Predictably (I can imagine that Monday’s article incited a few branch-loyalist freak-outs), there was a follow-up article from Maloney the next day (“Proposal Would Replace Shuttered Brooklyn Libraries With New Spaces“), clarifying that “the library would replace any facilities it closes with new spaces in the same neighborhoods.” The sale of out-of-shape buildings, including some Carnegies, would “be used to pay for repairs and create new spaces designed for the digital age.” CEO Linda Johnson repeated: “We are not abandoning neighborhoods… There are some neighborhoods where we’ve got a library, but it’s just on the wrong block.”

Maloney’s original article referenced a report, issued last week by the Center for an Urban Future, on “Branches of Opportunity” in New York’s public library systems. Many of the challenges and opportunities and new developments examined in these various Journal articles are also addressed here, in the Center’s report. I spoke with David Giles, the report’s author, over the summer as he was gathering data. The main take-away is this: “New York City’s public libraries are serving more people in more ways than ever before, and have become an increasingly critical part of the city’s human capital system; but they have been undervalued by policymakers and face growing threats in today’s digital age.”

Pages from BranchesofOpportunity1

Branches-of-Opportunity---Map

While Brooklyn, Queens, and the NYPL’s branches grapple with budget woes, aging infrastructure, Hurricane Sandy damage, etc., and work hard to devise creative solutions to accommodate the needs of their communities in this hybrid analog-digital media age, the NYPL flagship continues to focus on what seem like, in comparison, the “first world problems” of high-end architectural preservation. Just hours ago the Journal posted Jennifer Maloney’s “Engineer Unpacks Plan for the Stacks” (Maloney’s apparently become their library beat reporter!), in which Robert Silman Associates assures its client and public that it is possible to remove “seven levels of century-old book stacks that support the Fifth Avenue building’s Rose Main Reading Room like a 53-foot-high Erector set.” How? They’ll “install 12 new support columns in between the existing stacks,” and “transfer the weight of the reading room to new supports without causing so much as a crack in its historic, red-quarry tile floor.”

via WSJ

“All while library patrons read in the vaulted space above.” No disruptions necessary. No need to divert one’s attention from her book to contemplate the engineering feats — the insane playing-with-the-laws-of-physics stuff — taking place beneath her feet.

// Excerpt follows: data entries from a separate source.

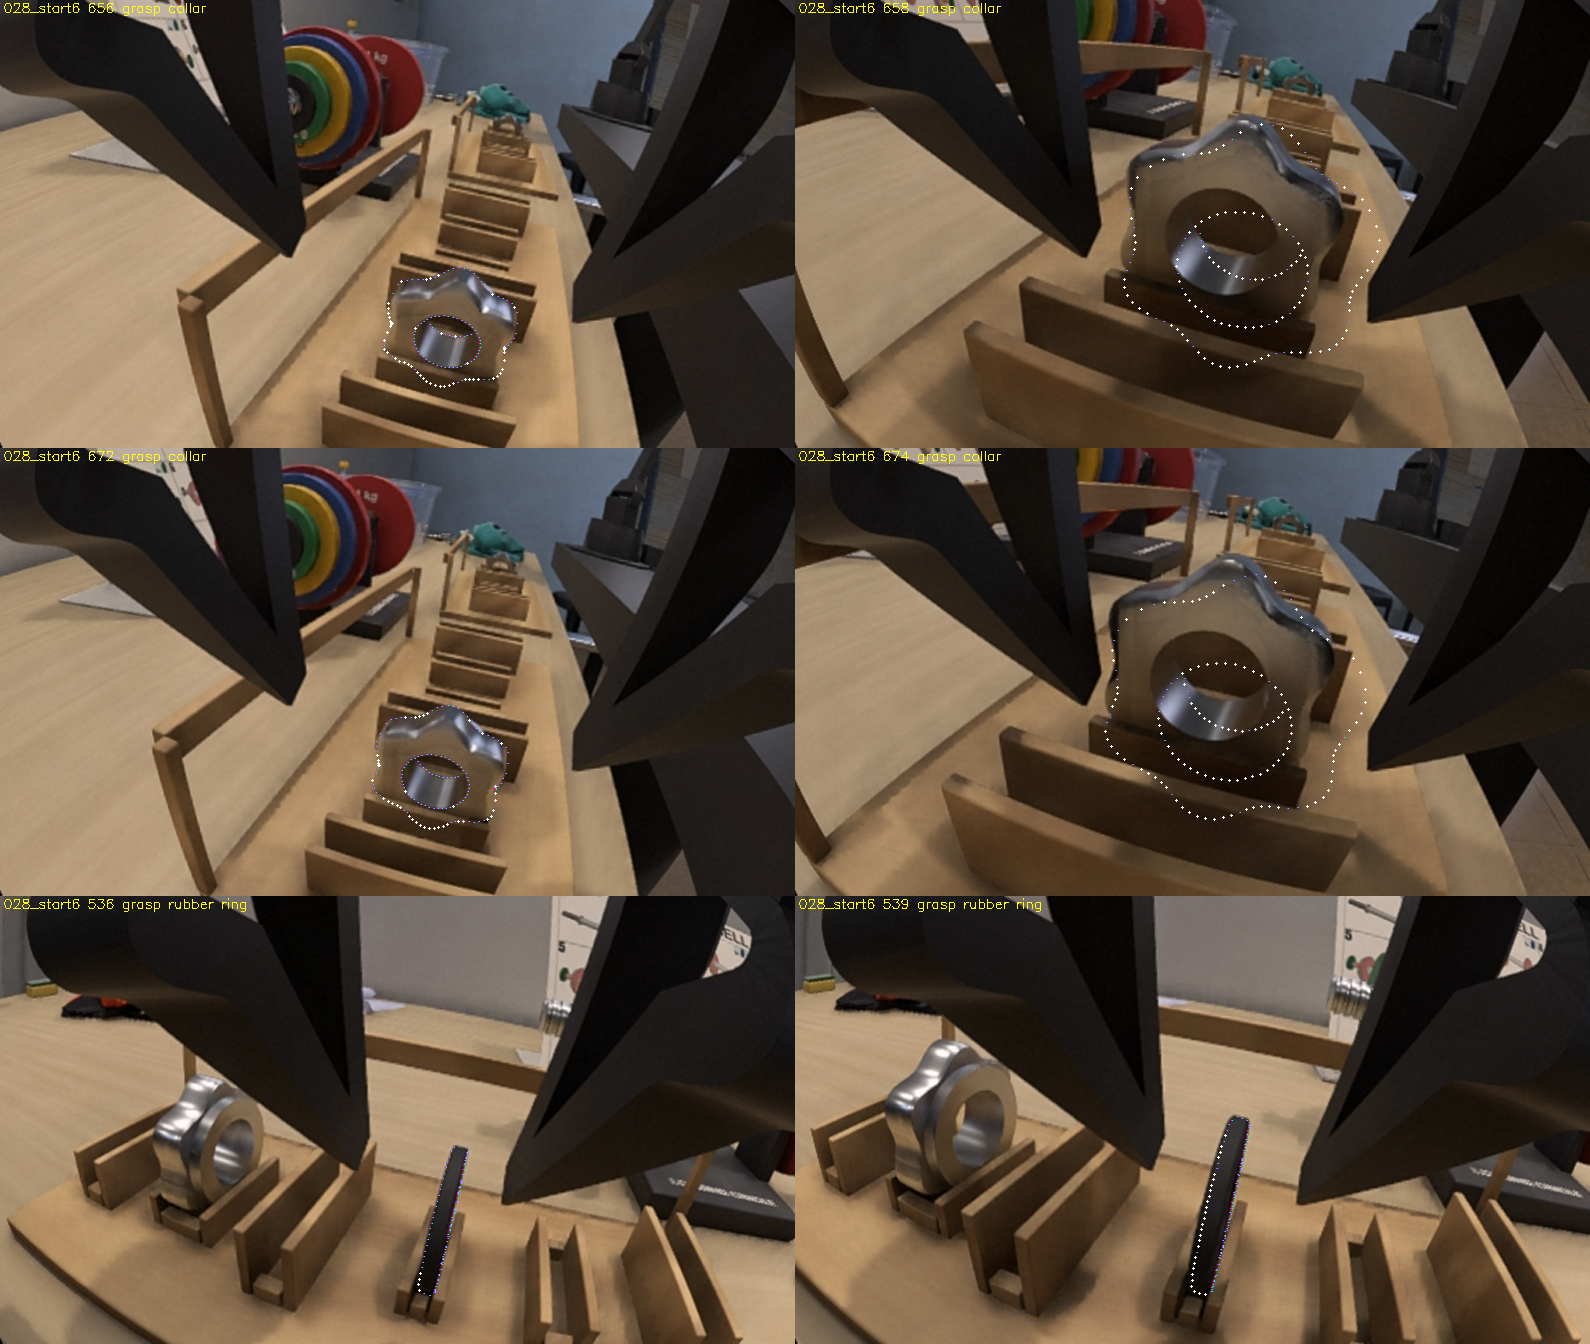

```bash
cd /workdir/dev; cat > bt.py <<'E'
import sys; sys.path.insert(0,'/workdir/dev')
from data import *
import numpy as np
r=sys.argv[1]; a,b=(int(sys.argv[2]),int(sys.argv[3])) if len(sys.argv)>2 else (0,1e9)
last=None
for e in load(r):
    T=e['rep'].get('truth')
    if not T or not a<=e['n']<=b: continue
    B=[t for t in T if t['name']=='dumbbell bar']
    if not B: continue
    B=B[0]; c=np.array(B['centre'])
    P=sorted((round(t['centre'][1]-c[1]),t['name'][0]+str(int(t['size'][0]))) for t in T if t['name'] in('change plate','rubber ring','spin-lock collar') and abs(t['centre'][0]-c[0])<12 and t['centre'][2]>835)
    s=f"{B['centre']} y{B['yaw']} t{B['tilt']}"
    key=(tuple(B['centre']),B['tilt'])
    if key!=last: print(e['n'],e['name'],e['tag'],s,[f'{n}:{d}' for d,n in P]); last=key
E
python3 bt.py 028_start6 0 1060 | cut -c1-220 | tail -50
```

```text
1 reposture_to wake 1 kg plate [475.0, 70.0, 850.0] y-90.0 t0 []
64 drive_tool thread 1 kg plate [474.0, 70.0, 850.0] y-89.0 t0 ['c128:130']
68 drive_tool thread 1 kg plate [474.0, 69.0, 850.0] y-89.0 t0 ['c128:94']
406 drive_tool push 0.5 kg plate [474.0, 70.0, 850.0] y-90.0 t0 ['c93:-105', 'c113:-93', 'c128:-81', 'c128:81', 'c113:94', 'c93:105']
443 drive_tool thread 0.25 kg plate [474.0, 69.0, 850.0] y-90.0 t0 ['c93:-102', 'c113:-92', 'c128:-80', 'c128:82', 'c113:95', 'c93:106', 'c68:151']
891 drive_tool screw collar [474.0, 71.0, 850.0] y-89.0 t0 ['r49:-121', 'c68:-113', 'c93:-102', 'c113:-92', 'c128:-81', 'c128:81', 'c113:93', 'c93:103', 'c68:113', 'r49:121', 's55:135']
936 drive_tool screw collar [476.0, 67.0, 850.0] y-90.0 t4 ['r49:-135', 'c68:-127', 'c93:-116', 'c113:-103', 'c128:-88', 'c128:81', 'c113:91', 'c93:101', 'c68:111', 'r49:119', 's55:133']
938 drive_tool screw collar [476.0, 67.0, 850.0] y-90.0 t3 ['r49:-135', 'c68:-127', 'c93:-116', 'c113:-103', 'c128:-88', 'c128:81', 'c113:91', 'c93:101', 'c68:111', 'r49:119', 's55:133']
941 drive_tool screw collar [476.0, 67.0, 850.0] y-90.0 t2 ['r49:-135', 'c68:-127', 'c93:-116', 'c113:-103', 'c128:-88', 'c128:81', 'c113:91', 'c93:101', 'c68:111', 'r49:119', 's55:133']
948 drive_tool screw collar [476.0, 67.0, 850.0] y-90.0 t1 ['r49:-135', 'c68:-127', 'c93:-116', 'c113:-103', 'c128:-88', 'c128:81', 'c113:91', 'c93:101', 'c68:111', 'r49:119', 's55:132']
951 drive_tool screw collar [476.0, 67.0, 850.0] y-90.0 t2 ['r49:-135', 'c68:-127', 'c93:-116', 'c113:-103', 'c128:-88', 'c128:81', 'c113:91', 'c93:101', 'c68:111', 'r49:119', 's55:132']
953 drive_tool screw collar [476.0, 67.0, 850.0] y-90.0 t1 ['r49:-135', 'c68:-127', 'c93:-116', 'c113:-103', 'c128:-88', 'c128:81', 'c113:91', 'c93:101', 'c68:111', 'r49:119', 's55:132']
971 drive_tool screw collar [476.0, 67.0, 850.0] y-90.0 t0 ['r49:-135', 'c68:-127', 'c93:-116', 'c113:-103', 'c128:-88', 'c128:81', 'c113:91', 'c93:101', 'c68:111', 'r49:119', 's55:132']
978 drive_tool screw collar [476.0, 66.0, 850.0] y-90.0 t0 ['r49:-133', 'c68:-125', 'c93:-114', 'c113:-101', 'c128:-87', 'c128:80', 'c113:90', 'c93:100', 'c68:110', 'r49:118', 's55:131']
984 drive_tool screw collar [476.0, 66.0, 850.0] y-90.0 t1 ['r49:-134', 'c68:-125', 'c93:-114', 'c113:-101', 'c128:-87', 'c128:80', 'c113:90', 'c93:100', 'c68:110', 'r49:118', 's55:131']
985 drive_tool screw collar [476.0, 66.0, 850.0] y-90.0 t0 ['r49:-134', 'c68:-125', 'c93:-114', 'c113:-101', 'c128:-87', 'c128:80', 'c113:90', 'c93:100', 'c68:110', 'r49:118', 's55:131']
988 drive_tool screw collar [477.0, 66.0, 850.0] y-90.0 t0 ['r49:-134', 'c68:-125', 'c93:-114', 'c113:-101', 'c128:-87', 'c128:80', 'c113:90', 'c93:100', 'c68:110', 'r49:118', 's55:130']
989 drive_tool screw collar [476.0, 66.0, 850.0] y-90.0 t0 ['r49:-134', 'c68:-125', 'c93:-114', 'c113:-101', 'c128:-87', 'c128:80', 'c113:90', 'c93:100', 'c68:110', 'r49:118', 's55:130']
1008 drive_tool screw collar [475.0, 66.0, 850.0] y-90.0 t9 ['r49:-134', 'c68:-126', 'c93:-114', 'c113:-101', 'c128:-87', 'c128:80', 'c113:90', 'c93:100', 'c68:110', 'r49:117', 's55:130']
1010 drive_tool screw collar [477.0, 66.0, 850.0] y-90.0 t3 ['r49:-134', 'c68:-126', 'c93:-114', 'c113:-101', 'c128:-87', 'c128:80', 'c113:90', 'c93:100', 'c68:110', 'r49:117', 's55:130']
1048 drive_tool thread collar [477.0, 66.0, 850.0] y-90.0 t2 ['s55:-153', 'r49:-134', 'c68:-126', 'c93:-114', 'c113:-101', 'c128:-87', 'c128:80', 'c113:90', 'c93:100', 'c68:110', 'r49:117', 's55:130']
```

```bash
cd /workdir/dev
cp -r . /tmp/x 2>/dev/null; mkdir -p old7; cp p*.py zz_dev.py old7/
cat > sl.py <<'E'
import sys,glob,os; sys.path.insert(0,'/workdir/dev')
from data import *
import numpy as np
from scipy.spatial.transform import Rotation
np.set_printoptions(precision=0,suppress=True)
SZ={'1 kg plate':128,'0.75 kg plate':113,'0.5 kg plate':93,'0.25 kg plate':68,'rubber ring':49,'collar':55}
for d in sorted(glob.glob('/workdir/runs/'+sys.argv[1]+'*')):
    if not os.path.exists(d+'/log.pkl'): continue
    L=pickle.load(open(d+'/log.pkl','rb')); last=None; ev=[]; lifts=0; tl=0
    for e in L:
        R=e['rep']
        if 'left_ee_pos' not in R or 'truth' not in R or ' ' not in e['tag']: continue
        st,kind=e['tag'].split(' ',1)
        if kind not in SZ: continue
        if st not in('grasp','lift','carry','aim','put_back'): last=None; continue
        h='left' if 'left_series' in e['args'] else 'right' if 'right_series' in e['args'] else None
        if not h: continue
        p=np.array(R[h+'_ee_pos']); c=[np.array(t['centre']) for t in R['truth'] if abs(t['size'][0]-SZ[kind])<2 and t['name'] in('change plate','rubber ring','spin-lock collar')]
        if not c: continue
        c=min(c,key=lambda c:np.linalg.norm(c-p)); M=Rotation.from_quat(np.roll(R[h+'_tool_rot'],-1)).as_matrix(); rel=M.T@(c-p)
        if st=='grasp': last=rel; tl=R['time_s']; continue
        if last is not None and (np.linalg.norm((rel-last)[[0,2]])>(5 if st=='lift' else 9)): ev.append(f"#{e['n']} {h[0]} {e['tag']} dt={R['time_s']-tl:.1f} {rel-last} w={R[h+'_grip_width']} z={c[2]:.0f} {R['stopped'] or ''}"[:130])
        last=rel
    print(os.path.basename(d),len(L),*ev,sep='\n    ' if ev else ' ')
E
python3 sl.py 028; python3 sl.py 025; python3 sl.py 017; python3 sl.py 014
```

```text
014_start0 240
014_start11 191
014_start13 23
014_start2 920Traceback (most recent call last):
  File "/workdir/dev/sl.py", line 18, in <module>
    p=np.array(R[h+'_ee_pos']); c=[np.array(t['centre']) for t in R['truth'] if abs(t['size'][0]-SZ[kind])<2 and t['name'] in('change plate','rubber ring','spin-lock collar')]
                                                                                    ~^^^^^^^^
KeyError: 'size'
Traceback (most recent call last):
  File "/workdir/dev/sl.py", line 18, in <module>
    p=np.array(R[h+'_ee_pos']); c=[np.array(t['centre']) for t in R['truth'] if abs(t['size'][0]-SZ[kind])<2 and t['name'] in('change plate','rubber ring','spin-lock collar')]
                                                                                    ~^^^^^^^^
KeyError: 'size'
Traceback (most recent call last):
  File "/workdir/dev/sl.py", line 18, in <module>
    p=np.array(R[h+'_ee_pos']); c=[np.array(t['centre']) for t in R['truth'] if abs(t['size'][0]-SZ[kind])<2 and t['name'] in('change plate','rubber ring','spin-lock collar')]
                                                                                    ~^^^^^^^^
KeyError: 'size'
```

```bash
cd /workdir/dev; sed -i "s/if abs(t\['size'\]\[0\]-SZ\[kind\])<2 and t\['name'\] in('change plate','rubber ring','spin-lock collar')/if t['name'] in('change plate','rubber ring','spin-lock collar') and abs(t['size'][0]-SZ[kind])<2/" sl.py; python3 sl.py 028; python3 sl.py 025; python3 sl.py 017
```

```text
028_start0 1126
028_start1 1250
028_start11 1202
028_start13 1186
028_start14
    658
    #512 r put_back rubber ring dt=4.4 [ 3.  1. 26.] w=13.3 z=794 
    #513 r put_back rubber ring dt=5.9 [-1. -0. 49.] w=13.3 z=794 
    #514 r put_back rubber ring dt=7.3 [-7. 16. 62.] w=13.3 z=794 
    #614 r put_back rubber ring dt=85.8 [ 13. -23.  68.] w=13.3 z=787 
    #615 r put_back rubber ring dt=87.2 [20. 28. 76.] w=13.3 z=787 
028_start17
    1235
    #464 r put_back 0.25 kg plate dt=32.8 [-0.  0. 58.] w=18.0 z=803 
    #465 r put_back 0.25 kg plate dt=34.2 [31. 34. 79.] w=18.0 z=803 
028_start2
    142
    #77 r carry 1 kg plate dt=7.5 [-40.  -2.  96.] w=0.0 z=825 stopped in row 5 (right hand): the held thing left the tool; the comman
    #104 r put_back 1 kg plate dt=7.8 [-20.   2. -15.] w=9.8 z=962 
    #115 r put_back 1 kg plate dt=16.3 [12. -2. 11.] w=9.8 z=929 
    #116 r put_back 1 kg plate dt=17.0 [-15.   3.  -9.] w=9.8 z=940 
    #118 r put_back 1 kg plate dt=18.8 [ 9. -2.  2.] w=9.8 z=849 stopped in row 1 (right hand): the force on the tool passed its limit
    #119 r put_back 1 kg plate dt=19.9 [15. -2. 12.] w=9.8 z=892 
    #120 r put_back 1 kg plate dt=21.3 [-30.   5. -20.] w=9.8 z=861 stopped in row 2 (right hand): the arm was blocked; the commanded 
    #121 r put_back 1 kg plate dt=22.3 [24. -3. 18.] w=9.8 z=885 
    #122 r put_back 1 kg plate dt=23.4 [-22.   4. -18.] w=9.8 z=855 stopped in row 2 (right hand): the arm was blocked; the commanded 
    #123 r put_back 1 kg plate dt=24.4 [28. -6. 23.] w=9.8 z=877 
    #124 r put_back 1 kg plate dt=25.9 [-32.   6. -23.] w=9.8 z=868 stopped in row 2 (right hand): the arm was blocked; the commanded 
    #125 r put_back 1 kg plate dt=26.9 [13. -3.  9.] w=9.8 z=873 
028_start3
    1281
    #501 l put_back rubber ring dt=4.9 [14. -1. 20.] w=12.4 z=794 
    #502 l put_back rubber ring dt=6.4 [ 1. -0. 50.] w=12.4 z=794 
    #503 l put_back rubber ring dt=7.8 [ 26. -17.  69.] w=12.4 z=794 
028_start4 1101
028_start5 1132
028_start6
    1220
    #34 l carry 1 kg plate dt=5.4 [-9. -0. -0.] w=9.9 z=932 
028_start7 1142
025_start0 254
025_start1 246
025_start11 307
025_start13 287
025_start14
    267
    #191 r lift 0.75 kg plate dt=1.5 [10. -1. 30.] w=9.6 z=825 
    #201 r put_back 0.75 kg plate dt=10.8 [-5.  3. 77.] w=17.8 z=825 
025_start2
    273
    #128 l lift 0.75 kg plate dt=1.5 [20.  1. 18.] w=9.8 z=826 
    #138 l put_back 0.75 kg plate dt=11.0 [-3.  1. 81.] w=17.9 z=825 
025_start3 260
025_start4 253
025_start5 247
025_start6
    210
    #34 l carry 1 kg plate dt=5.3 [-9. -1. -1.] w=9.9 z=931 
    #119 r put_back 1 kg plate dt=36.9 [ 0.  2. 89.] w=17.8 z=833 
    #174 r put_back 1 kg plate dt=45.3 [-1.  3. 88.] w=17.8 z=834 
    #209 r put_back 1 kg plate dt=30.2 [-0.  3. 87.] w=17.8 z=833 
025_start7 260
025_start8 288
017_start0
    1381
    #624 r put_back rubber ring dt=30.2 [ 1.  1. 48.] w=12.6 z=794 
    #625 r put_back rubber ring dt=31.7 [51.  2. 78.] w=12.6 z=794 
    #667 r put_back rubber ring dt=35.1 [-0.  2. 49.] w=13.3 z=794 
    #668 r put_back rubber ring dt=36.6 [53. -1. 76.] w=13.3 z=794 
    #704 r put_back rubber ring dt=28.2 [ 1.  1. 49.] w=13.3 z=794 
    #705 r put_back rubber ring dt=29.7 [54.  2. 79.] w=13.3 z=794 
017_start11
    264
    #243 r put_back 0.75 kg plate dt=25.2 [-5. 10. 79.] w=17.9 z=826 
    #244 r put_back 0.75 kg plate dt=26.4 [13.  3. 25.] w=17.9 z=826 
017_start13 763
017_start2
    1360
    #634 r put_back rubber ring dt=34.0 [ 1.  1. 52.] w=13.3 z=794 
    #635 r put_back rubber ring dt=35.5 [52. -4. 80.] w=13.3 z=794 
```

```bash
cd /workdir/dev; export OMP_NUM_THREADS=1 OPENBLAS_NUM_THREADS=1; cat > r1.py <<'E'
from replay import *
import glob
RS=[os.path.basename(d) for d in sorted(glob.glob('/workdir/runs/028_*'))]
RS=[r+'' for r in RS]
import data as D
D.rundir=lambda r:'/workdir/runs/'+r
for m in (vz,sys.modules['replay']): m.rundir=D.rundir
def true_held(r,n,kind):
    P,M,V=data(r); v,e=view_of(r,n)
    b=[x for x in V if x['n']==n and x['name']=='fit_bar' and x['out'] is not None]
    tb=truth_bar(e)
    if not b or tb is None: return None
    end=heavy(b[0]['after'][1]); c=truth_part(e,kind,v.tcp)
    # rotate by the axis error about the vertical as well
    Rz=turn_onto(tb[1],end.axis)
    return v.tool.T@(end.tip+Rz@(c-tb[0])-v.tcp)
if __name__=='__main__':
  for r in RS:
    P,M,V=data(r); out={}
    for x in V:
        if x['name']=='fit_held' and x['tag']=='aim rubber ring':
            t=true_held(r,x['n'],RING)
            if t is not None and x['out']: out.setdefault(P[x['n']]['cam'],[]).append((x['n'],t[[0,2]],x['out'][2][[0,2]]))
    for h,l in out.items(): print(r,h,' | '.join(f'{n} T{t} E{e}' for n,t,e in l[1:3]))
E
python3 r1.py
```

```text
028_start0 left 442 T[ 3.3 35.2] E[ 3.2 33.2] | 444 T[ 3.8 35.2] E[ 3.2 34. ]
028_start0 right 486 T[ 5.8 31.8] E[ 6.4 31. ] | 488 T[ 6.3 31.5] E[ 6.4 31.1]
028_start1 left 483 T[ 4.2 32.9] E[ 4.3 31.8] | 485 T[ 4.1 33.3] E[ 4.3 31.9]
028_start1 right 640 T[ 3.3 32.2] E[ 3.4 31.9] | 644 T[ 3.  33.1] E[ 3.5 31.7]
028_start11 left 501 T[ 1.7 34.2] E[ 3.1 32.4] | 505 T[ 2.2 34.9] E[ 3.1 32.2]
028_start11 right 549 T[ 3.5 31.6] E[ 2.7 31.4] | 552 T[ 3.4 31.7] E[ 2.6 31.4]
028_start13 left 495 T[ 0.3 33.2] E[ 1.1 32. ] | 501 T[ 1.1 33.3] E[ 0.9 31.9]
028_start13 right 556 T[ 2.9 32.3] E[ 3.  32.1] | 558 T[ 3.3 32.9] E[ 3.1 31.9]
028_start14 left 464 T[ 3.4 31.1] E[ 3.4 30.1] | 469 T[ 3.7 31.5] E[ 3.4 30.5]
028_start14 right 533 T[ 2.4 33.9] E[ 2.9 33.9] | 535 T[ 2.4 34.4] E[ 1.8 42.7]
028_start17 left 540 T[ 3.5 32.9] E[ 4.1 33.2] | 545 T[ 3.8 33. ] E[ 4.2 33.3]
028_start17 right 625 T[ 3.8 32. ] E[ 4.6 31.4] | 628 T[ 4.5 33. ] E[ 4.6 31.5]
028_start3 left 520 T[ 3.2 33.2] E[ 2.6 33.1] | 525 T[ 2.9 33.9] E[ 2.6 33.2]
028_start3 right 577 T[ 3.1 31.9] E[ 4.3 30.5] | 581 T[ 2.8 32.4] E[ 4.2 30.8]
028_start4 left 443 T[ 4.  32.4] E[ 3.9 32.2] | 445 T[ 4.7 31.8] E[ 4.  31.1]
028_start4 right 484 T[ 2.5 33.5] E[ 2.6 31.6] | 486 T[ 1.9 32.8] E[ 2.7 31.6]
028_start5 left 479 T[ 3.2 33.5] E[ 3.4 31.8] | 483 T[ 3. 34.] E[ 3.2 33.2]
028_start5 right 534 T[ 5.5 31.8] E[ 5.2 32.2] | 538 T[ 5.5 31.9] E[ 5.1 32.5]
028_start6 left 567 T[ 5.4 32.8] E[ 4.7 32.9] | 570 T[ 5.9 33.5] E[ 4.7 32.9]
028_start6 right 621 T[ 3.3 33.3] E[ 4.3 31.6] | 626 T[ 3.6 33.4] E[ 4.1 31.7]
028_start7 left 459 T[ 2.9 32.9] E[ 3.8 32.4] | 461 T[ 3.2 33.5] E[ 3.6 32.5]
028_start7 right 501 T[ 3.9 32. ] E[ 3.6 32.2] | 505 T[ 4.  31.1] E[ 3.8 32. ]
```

This unawareness, or perhaps we should just call it obliviousness, seems to characterize the way we often think about our public libraries: we — and by we I mean particularly those of us among the “haves” of the information age — so often fail to recognize just how many people these institutions serve (including us!), what vital roles they play in those folks’ lives, how freaking complicated the logistics of running a library are, how much infrastructure and expertise is needed, and just how much support — moral, political, financial — they deserve.